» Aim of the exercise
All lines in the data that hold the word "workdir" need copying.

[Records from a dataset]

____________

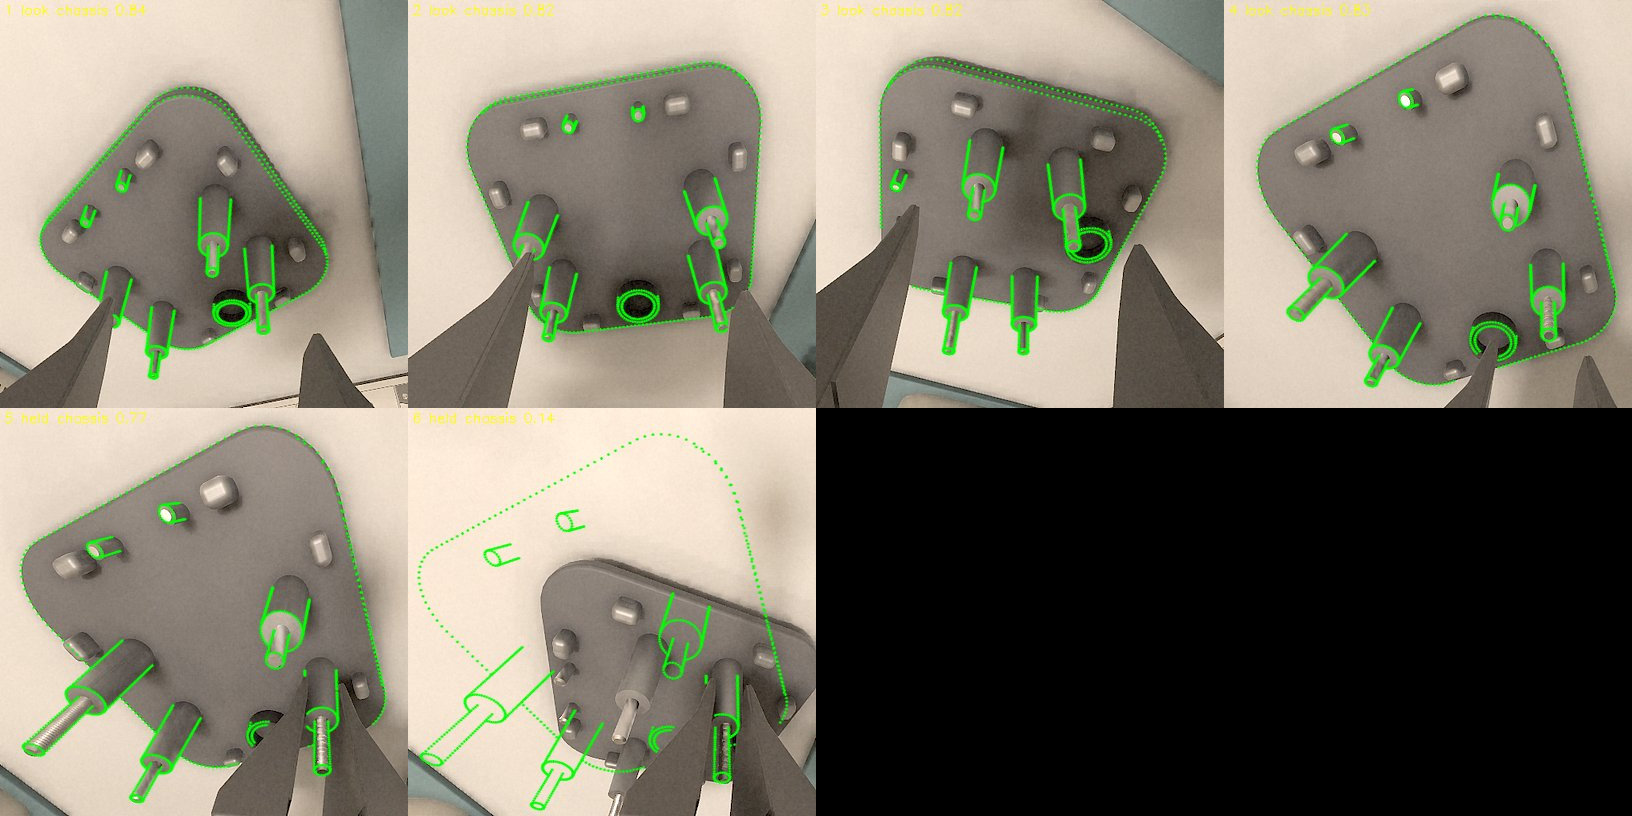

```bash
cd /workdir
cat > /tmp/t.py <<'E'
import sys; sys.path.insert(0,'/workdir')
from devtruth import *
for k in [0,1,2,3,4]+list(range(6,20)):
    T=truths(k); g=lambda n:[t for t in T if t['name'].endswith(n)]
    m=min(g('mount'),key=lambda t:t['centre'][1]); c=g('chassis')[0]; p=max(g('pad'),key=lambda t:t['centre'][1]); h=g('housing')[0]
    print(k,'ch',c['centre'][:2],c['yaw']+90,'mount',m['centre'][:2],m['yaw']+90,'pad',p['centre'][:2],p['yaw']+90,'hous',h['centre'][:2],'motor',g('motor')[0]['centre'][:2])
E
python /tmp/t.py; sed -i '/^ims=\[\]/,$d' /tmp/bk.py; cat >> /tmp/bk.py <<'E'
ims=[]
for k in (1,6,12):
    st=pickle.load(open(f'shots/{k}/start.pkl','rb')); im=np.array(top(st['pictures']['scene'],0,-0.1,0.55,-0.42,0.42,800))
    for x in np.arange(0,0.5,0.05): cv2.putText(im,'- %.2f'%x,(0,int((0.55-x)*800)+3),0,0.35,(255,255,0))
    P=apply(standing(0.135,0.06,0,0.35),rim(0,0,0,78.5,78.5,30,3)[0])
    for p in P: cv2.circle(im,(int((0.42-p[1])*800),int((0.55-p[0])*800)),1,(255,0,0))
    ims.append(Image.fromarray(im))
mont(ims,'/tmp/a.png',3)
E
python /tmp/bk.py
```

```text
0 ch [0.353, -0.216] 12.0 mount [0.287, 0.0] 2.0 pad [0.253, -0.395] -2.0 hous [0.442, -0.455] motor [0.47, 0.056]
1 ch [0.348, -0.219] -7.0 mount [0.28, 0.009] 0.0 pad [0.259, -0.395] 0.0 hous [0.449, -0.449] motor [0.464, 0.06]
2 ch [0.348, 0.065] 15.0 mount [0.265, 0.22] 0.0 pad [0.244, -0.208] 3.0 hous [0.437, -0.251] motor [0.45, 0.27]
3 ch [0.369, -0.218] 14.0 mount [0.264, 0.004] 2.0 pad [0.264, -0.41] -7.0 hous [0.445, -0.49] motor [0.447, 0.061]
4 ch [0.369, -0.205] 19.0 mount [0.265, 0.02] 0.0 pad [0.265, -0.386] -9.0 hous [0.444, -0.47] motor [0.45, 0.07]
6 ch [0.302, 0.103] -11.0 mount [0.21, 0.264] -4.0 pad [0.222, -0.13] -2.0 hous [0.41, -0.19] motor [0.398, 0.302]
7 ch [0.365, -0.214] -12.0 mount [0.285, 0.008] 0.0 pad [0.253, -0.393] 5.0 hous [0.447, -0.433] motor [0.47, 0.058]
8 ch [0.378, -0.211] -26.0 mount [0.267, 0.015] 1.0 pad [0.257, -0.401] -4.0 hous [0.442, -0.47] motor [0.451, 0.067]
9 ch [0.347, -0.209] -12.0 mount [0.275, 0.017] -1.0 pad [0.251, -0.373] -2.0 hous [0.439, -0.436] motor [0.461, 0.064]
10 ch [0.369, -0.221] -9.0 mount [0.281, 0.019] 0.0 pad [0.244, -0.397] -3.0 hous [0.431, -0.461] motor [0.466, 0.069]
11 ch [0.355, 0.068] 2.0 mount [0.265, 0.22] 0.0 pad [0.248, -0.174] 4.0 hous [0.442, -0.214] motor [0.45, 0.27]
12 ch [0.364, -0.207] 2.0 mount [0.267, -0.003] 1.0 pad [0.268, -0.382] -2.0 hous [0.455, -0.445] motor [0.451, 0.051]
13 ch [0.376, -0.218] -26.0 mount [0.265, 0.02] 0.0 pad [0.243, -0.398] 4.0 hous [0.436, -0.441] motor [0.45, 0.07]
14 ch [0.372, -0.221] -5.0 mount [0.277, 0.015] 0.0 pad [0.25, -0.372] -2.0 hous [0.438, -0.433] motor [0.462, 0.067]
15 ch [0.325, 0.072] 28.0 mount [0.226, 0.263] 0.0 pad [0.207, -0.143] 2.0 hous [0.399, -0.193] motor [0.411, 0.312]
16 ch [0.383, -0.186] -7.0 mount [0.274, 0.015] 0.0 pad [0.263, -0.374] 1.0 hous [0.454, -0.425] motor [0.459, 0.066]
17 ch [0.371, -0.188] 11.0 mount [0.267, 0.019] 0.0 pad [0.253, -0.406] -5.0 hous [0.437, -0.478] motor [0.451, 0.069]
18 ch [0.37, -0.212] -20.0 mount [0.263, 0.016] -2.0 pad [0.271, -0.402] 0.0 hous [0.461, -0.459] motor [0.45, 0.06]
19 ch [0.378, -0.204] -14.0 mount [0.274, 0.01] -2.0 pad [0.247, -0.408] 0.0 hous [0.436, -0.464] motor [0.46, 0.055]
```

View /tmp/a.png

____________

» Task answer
cd /workdir
import sys; sys.path.insert(0,'/workdir')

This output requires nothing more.